In some embodiments, the outputs generated by the selected models in response to the input features may be aggregated. Such aggregation may be achieved by combining the outputs of the models (e.g., by averaging the outputs or concatenating the outputs). For example, a first selected machine learning model may be trained to predict products that a user may be interested in purchasing, and a second selected machine learning model may be trained to predict movies that a user may be interested in watching. The first selected model may output a score of 0.7 (which may correspond to a seventy percent confidence) regarding the user's interest in purchasing the movie. The second selected model may output a score of 0.8 regarding the user's interest in watching the movie. The aggregation may comprise averaging the scores (resulting in a score of 0.75 for the user's interest in the movie), selecting the maximum score (e.g., 0.8), selecting the minimum score (e.g., 0.7), and/or the like. As another example, a first selected machine learning model may be trained to predict state tax credits that are relevant for a user, and a second selected machine learning model may be trained to predict federal tax credits that are relevant for the user. The outputs of these models may be combined (e.g., concatenated) such that both predictions are presented to the user.

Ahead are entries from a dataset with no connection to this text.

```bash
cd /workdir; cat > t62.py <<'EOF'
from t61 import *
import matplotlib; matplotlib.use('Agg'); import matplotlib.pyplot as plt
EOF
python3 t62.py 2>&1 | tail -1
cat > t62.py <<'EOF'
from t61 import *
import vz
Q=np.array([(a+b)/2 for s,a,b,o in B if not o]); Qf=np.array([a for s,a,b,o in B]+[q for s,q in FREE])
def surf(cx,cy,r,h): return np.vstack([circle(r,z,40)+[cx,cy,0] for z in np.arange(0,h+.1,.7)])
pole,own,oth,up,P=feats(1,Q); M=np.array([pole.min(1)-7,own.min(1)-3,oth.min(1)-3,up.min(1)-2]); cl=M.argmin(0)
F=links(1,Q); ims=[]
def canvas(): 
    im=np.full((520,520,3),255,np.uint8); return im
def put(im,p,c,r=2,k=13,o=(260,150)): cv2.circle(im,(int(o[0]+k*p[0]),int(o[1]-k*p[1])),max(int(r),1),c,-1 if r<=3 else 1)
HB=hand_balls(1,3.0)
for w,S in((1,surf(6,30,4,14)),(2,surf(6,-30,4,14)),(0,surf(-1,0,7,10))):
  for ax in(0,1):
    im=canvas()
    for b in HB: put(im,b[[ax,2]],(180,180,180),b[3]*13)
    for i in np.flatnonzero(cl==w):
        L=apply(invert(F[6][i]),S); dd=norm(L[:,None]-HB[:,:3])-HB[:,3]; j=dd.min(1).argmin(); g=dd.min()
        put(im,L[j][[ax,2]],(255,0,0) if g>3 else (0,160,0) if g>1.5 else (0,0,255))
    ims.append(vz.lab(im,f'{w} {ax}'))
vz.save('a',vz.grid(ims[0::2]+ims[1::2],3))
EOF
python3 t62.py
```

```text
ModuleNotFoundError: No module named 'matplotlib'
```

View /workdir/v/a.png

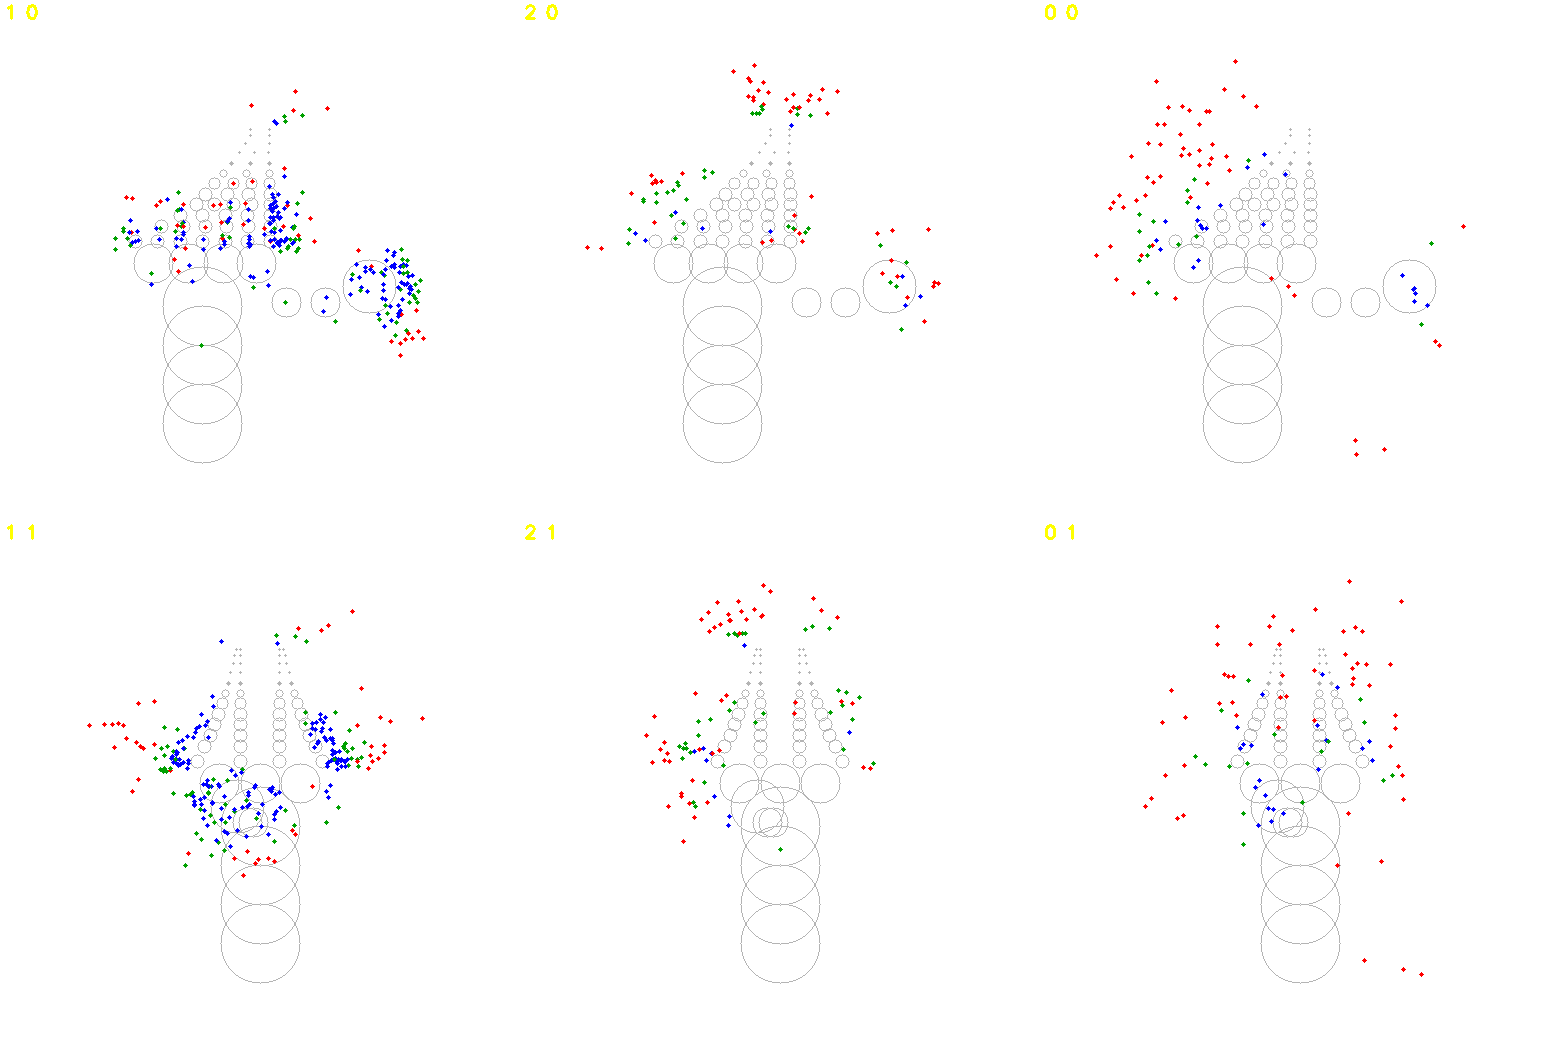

According to certain embodiments, the aggregating may be performed by an aggregation machine learning model. The aggregation machine learning model may be trained to aggregate the outputs of various machine learning models into a single output. For example, the training may comprise a supervised learning process involving training data that includes a set of machine learning model outputs (which may also include an indication of the machine learning model) with a ground-truth aggregated output. The set of outputs may be provided to the aggregation model and one or more parameters of the aggregation model may be iteratively adjusted based on comparing outputs of the aggregation model to the ground-truth output over a series of iterations. Because the machine learning model outputs provided as input to the aggregation model are all based on the input features, the aggregation model may aggregate the scores without being provided with the input features. Aggregating the outputs without directly providing the input features as input to the aggregation model may save time and computing resources (e.g., because fewer features will be processed by the aggregation model). However, in some embodiments, the aggregation model may be trained using input features, and may aggregate the outputs based on the features that were provided as inputs to the models that produced the outputs. Aggregating the outputs based on the input features may lead to increased accuracy with the tradeoff of less efficiency.

Some embodiments provide that one or more tasks may be performed based on the aggregated outputs. For example, the aggregated output may be provided to a user via a user interface. The aggregated output may be used to generate a response to a request, such as by providing the aggregated output as input to a generative machine learning model. Other types of content may be generated based on the aggregated output, one or more values (e.g., values associated with a model or a set of data) may be modified based on the aggregated output, and/or similar tasks may be performed.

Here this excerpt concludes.